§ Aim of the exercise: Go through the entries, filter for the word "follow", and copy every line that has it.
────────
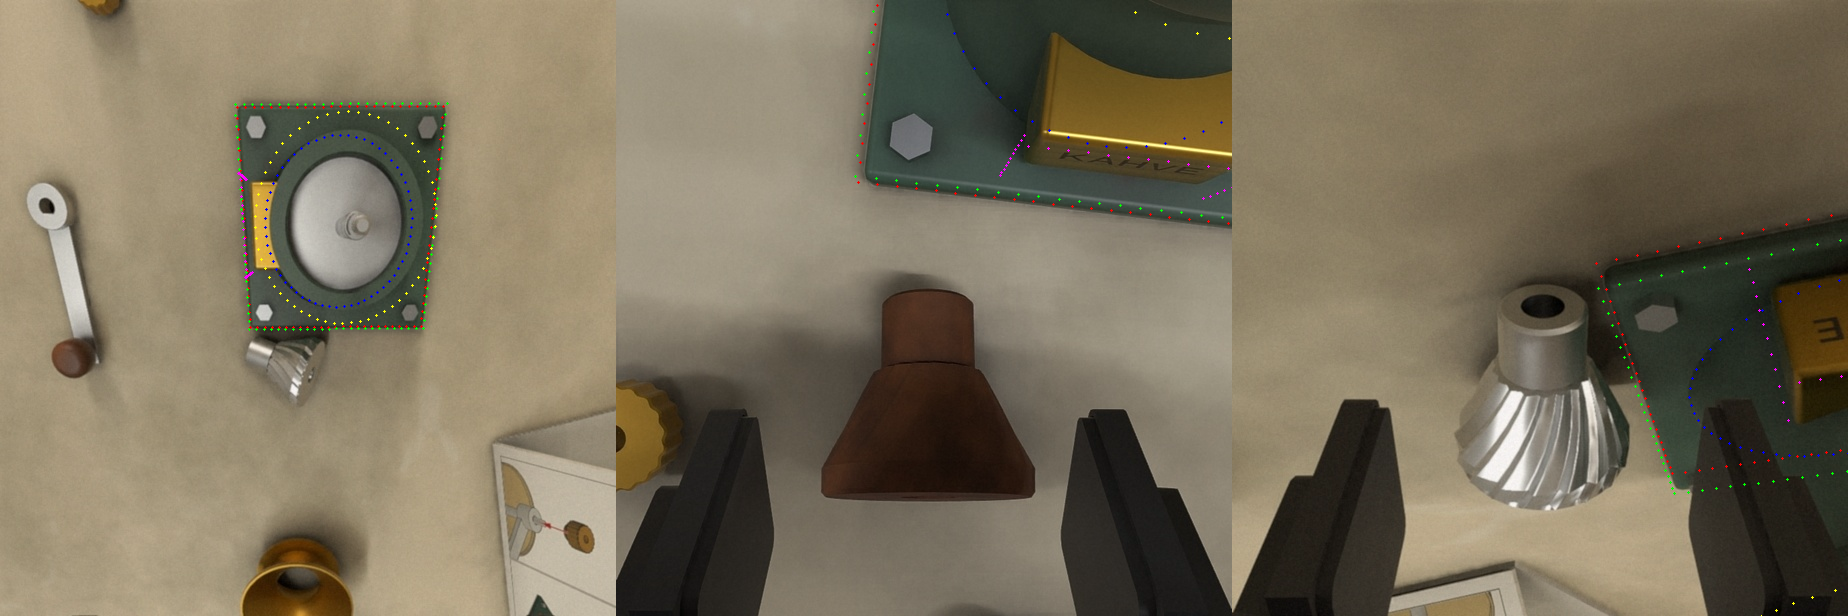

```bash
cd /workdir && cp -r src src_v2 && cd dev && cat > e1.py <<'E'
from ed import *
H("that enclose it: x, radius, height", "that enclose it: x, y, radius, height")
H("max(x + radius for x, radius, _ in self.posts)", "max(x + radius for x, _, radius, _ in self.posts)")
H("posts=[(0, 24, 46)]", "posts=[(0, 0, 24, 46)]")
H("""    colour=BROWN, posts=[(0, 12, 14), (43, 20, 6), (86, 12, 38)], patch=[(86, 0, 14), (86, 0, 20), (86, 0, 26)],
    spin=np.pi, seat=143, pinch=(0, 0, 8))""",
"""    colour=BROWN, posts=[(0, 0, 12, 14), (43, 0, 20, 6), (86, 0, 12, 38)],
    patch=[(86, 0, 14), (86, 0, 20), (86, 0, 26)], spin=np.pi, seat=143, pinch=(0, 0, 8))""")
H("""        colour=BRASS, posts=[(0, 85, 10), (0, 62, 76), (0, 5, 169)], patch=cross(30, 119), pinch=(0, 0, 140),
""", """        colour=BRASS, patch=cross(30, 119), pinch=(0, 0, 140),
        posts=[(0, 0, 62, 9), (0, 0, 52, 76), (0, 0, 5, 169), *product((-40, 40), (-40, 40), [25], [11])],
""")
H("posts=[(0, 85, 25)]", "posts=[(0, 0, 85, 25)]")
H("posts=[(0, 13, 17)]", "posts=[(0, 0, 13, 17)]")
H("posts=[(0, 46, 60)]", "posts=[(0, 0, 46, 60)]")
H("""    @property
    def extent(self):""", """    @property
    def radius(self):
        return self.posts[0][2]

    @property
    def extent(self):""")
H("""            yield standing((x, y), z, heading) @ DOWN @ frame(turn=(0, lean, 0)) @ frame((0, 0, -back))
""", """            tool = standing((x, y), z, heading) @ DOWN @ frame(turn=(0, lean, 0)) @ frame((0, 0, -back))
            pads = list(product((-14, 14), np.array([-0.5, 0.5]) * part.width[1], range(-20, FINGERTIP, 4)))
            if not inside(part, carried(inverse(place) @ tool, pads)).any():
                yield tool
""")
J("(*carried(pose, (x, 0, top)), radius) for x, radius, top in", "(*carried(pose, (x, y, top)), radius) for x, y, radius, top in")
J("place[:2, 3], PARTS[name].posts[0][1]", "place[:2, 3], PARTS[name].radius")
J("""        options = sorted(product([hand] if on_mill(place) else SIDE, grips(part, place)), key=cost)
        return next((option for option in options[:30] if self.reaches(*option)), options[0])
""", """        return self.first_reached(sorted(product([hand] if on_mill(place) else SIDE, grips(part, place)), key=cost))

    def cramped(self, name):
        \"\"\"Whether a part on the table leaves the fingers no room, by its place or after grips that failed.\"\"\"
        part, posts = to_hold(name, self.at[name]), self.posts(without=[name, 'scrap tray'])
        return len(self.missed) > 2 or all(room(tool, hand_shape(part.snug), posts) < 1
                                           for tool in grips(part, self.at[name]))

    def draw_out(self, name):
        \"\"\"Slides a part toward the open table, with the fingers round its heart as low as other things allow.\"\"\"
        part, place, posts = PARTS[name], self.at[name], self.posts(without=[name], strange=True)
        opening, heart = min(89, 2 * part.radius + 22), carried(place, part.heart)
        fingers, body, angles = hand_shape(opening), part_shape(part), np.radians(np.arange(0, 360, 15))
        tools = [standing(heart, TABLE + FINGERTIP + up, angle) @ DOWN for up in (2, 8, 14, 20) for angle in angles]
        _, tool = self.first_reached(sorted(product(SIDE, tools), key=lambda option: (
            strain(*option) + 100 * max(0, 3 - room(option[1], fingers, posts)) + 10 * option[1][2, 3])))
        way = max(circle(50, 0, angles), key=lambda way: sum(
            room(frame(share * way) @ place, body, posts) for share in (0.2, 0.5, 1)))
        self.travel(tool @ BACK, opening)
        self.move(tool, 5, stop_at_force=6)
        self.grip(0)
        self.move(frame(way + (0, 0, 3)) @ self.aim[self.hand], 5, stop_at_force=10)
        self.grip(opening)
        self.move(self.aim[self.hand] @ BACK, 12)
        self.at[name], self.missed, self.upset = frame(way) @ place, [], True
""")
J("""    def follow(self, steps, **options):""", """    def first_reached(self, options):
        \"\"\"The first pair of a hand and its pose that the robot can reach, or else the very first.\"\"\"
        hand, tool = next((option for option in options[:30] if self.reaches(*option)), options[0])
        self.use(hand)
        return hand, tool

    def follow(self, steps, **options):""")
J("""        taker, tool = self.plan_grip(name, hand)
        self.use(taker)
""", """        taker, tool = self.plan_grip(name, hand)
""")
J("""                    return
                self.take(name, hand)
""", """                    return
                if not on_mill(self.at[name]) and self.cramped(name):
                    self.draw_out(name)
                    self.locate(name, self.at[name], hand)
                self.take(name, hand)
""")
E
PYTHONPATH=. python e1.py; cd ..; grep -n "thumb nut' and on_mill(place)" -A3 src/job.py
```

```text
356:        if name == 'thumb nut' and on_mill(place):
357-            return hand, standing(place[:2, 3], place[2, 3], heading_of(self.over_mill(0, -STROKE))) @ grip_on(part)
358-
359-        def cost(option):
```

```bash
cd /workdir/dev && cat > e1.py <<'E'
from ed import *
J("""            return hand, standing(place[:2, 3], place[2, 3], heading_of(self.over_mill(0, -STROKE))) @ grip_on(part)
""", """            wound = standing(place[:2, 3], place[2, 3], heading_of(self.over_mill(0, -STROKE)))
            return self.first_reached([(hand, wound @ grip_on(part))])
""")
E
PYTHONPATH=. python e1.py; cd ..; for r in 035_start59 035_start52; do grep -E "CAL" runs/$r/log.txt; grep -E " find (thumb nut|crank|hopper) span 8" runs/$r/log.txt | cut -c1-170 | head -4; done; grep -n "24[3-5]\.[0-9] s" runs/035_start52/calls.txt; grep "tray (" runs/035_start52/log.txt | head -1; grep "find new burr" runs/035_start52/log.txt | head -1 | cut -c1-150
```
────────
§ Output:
J("""    def follow(self, steps, **options):""", """    def first_reached(self, options):
    def follow(self, steps, **options):""")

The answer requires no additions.